Una interessante novità in tema di incentivi alla mediazione risulta contenuta nel decreto legge n. 83 del 2012 (Misure urgenti per la crescita), pubblicato in Gazzetta Ufficiale il 26 giugno 2012.
L’art. 54 del decreto, infatti, modifica l’art. 2 della legge n. 89 del 2001 (legge Pinto), aggiungendo il comma 2−quinques, con il quale si prevedono le ipotesi in cui non è riconosciuto l’indennizzo, anche laddove il processo non abbia avuto una durata ragionevole. Tra le ipotesi in parola, risalta in modo particolare il caso di cui all’art. 13, co. 1, del D.lgs n. 28 del 2010, nel quale, come è noto, si dispone che ove il provvedimento che definisce il giudizio, introdotto a seguito dell’esito negativo del tentativo di mediazione, corrisponda in toto alla proposta conciliativa, il giudice esclude la ripetizione delle spese sostenute dalla parte risultata vittoriosa, che abbia rifiutato la proposta, riferibili al periodo successivo alla stessa, e la condanna al rimborso delle spese sostenute dalla parte soccombente nel medesimo periodo, nonché al versamento di una ulteriore somma, a favore dell’entrata del bilancio dello Stato, di importo corrispondente al contributo unificato dovuto.

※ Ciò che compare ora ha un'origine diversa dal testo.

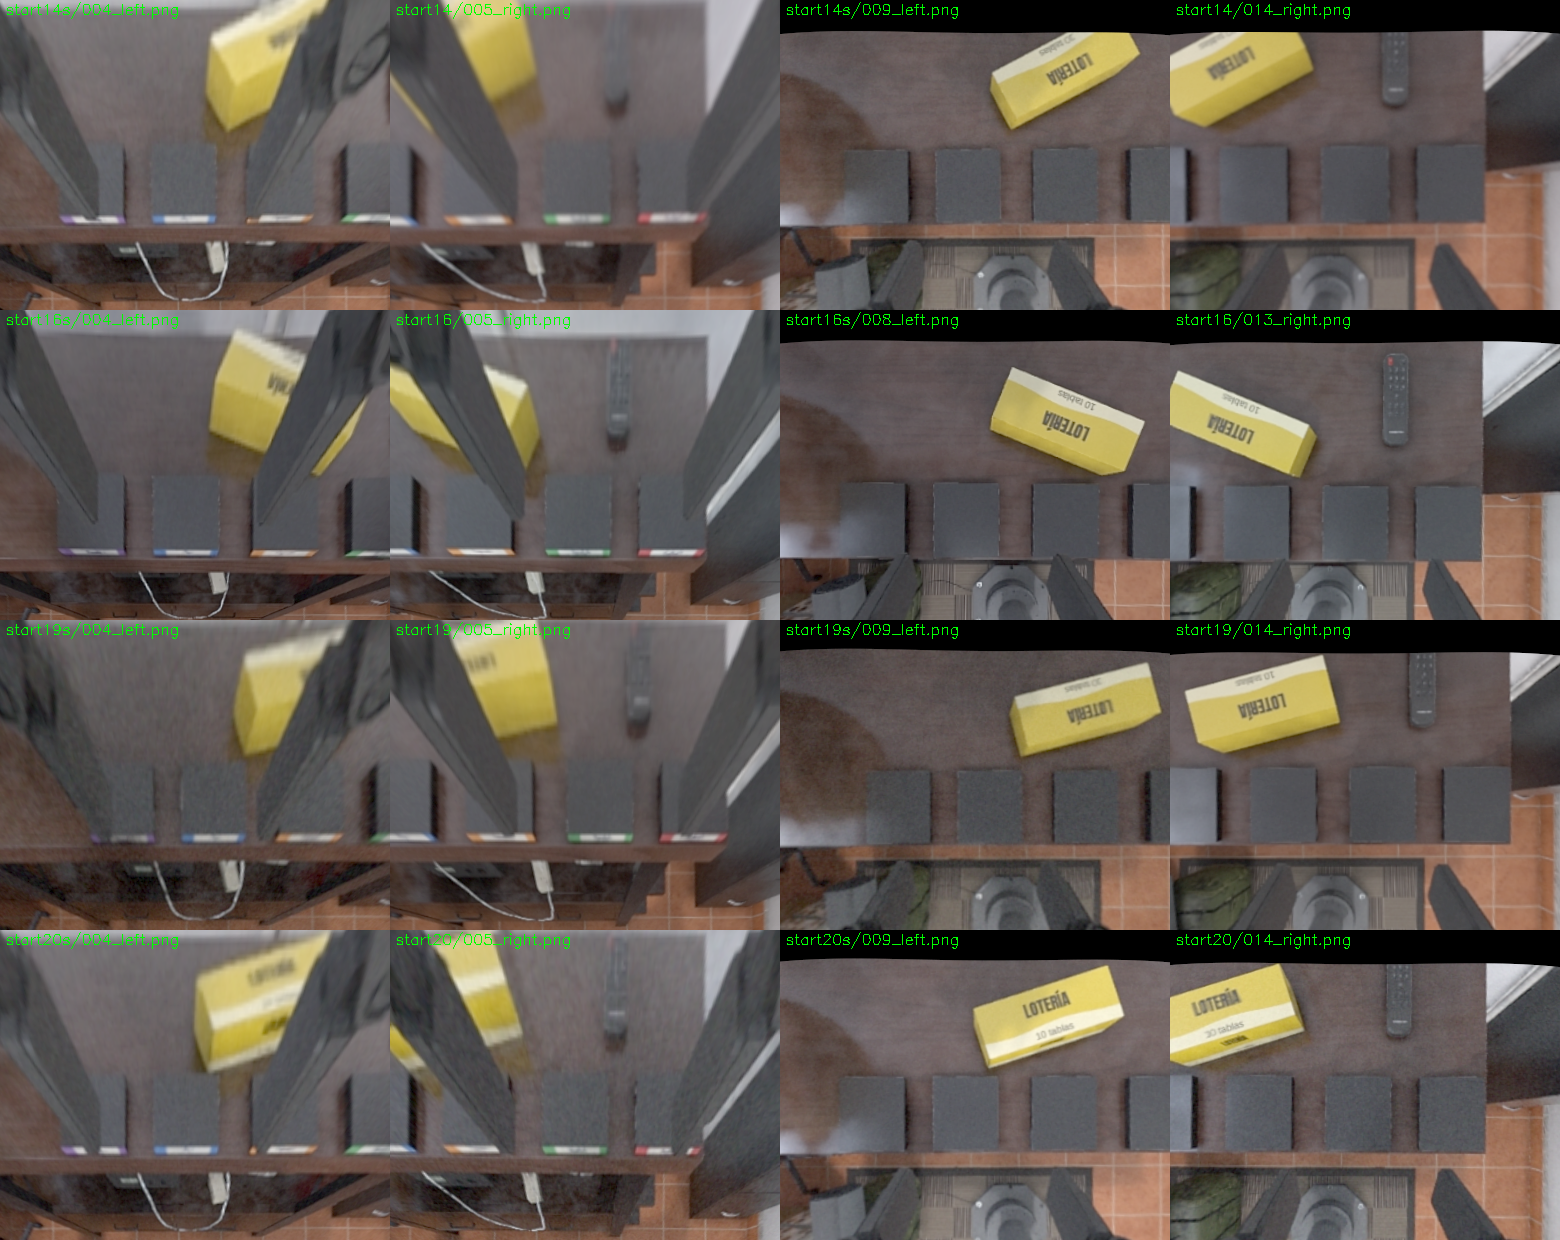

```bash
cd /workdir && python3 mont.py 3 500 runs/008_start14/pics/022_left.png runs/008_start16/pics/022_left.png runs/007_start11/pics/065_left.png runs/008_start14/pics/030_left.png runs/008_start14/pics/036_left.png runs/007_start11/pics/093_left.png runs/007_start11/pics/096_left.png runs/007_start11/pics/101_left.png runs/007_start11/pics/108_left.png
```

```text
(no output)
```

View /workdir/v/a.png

L’inclusione dell’ipotesi in esame tra le cause di esclusione dell’indennizzo ordinariamente previsto per le ”lungaggini” processuali appare, evidentemente, ispirata alla finalità di incentivare ulteriormente l’utilizzo effettivo della mediazione, scopo del resto già perseguito da altre norme oggi vigenti, primo tra tutti l’art. 8 del D.lgs n. 28 del 2010, che colpisce chi non abbia partecipato, senza giustificato motivo, al procedimento di mediazione, e si sia poi costituito nel successivo giudizio, mediante la condanna, da parte del giudice, al pagamento di una somma di importo pari al contributo unificato previsto per il giudizio.
In sostanza, dunque, alla luce della modifica da ultimo apportata, chi dovesse risultare vittorioso in giudizio in virtù di un provvedimento integralmente corrispondente ad una proposta conciliativa cui abbia ritenuto di non aderire, non solo si vedrebbe (senz’altro) condannato a pagare le spese processuali, proprie e della parte soccombente, riferibili al periodo successivo alla formulazione della proposta e a versare una ulteriore somma di importo equivalente al contributo unificato dovuto per il giudizio, ma, qualora il processo abbia avuto una durata ”non ragionevole” (vale a dire superiore ai sei anni complessivi per i tre gradi), perderebbe altresì il diritto all’indennizzo altrimenti previsto dalla legge n. 89 del 2001.
L’indennizzo, invece, può essere richiesto qualora il provvedimento che definisce il giudizio non corrisponda integralmente al contenuto della proposta conciliativa. In tale ipotesi, di cui all’art. 13, co. 2, del D.lgs n. 28 del 2010, il giudice può escludere la ripetizione delle spese sostenute dalla parte vittoriosa per l’indennità corrisposta al mediatore e per le altre spese di mediazione, ma unicamente qualora ricorrano gravi ed eccezionali ragioni.
Non resta che attendere la conversione del decreto legge, anche se non appaiono molto probabili emendamenti sul punto, proprio per la esplicita finalità della disposizione in esame.